This Just In: Reading the Whole Thing Actually Helps
We’re developing into an intellectually lazy and selfish culture thanks to search, 140 characters, and RSS. But are the tools really to blame? Nope. Perhaps the tools are just a manifestation of a culture suffering from T.A.D.D. (technological attention deficit disorder), or perhaps we’re just misusing them. I suppose that’s somewhat of a moot point now; however, how we choose to behave and use the tools (vs. being used by the tools) can still be healthy.
You might be suffer from T.A.D.D. if…
- You only read the titles of blog posts
- You only read the first and last sentence of each paragraph
- You’re incapable of reading anything longer than one page
- You read a research document and you mentally snapshot the graphs, and proceed to use those stats in your next conversation
- You delicious dozens of articles/posts daily, and never review them
- You quote Tweets as facts without checking the associated links
- You find others frequently asking you, “Did you have a chance to read the whole email?”

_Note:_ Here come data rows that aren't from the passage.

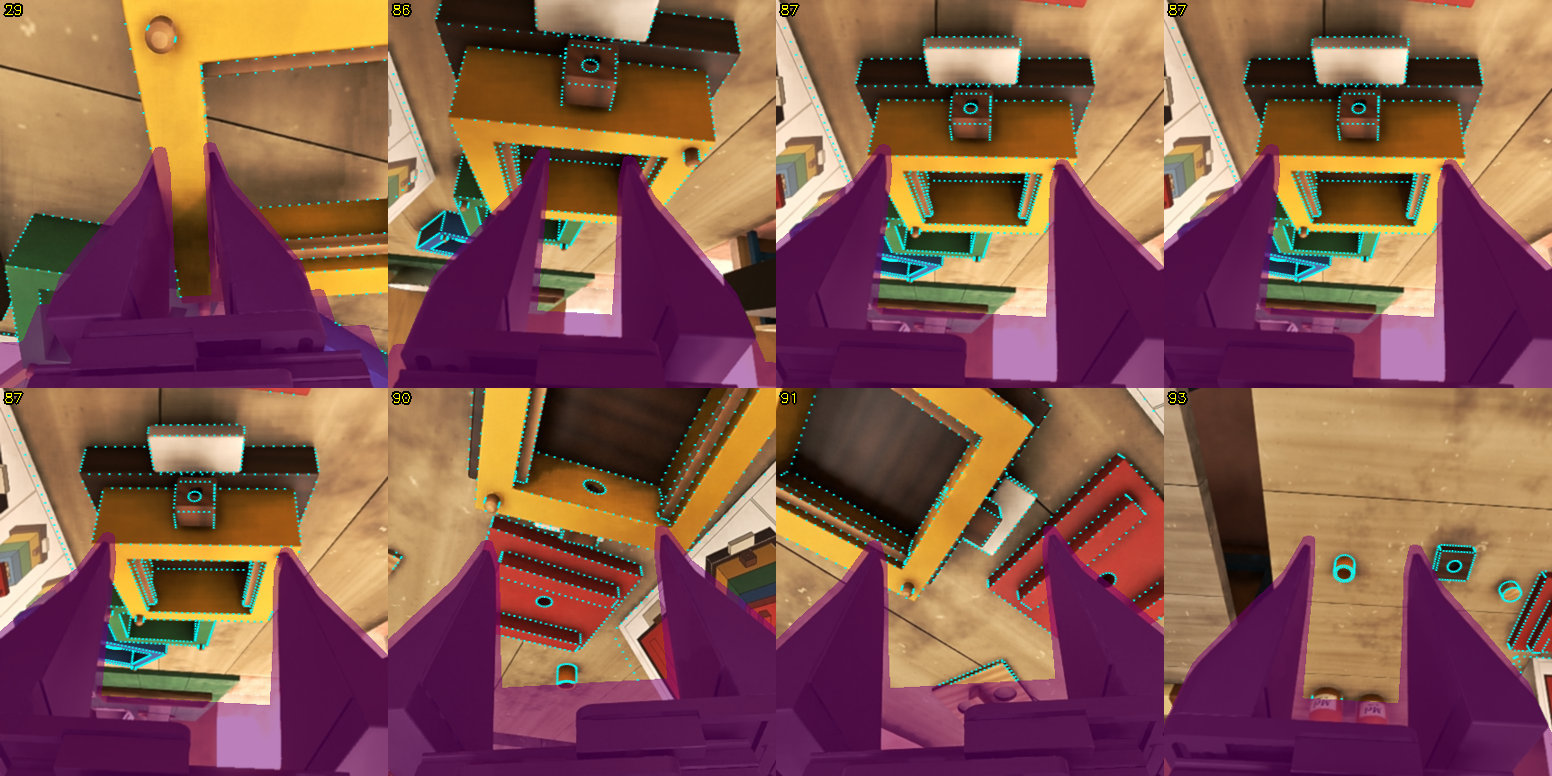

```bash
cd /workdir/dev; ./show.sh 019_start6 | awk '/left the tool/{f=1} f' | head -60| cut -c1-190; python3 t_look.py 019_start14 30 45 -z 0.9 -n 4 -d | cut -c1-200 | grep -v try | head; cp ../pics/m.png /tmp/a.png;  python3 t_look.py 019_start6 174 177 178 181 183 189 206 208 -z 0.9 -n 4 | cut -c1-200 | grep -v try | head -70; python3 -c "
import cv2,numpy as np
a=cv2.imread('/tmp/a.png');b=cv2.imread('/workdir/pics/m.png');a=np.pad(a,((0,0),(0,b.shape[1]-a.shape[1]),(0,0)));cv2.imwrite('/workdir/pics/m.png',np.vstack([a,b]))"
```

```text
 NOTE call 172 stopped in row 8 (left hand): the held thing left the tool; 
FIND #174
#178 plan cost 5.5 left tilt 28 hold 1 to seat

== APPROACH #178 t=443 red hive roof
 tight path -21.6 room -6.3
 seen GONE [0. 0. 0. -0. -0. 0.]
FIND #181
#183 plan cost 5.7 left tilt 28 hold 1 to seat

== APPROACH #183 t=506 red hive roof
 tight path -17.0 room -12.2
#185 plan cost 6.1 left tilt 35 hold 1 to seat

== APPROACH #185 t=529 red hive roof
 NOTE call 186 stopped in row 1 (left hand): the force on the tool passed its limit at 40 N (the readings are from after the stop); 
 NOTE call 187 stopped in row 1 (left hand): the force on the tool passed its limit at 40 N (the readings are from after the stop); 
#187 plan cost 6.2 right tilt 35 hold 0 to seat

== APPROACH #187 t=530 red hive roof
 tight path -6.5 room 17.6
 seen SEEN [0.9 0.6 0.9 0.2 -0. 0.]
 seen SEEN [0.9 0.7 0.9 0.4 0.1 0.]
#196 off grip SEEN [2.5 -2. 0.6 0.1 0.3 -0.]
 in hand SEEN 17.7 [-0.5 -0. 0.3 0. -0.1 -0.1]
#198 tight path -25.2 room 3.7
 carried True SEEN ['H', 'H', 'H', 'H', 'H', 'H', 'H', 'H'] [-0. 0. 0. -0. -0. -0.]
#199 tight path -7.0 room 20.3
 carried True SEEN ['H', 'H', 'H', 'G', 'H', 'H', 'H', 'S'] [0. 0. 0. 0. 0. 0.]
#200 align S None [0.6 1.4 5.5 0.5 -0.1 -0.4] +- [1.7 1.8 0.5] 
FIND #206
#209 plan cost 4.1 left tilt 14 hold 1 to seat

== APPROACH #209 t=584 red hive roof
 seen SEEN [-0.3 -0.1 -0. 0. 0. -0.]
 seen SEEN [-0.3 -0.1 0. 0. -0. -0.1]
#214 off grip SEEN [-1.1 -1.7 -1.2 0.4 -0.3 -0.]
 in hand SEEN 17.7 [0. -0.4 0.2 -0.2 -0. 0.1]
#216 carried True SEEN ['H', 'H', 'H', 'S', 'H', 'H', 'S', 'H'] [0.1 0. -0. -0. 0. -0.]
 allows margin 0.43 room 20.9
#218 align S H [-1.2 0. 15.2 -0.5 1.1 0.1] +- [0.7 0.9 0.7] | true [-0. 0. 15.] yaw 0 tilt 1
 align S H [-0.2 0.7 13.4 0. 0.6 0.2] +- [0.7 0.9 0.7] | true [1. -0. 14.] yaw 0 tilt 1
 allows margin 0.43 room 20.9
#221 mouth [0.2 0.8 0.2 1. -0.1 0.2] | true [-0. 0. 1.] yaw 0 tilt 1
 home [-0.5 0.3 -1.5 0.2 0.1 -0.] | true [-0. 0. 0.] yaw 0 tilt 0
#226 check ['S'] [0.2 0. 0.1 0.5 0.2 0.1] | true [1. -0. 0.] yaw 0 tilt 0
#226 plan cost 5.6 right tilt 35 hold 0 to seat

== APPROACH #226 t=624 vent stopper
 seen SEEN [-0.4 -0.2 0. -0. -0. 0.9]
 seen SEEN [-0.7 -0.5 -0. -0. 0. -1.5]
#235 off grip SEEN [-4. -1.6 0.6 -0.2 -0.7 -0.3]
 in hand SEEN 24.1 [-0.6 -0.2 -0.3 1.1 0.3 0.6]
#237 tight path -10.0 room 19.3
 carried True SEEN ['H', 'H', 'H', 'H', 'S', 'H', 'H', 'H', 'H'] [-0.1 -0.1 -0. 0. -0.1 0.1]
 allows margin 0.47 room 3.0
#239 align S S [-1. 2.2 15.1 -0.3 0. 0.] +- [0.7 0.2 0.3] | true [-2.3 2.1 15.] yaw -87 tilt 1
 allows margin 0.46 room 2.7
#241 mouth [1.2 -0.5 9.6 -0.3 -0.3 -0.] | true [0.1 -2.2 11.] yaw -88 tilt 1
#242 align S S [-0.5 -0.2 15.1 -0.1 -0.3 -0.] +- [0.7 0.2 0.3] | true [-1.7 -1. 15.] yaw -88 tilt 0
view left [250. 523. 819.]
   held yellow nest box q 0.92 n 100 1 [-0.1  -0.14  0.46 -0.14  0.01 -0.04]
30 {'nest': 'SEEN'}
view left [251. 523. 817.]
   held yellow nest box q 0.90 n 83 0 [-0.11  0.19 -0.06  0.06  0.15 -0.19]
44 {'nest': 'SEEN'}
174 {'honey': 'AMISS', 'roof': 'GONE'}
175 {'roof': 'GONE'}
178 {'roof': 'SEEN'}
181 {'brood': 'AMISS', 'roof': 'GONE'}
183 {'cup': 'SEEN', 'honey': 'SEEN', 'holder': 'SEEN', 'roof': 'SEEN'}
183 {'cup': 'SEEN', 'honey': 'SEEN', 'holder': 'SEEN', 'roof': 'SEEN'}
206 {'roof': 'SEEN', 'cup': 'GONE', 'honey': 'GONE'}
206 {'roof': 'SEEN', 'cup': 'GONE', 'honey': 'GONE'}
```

- You regularly read subject headings of emails, and “forget” to read the rest
- You delete voicemails before listening to them (although…voicemails really are the worst thing on earth)
What are the consequences of T.A.D.D.?
- You misquote things regularly – even though you have no idea you’re doing so
- You rarely get the full picture (on much of anything)
- You overwhelm and immobilize yourself under a mound of data snippets
- You never let your brain fully process an idea
- You kill meetings because you didn’t read the whole email, and start a debate about something that was already addressed
- If the author is a client, friend, or coworker you inadvertently tell the author their time isn’t as valuable as yours
- Books hurt your brain, eventually shaping you into one, shallow, person
- You can’t truly tackle, understand, and help bring change to complex problems
- Your ideas will be about as long-term oriented as your information consumption habits
- You become impatient far too easily — mostly with other people
Clean up your blog reader (hopefully I make the cut!), unfollow some people, read a book, read the whole email, pick up a reputable magazine, and stretch your brain, show some discipline, show others you care by not asking questions that were already addressed, and truly learn about a small handful of meaningful topics vs. frantically learning a little about a lot.
If you’re wondering how the internet really is affecting culture, check out the Pew Internet & American Life Project.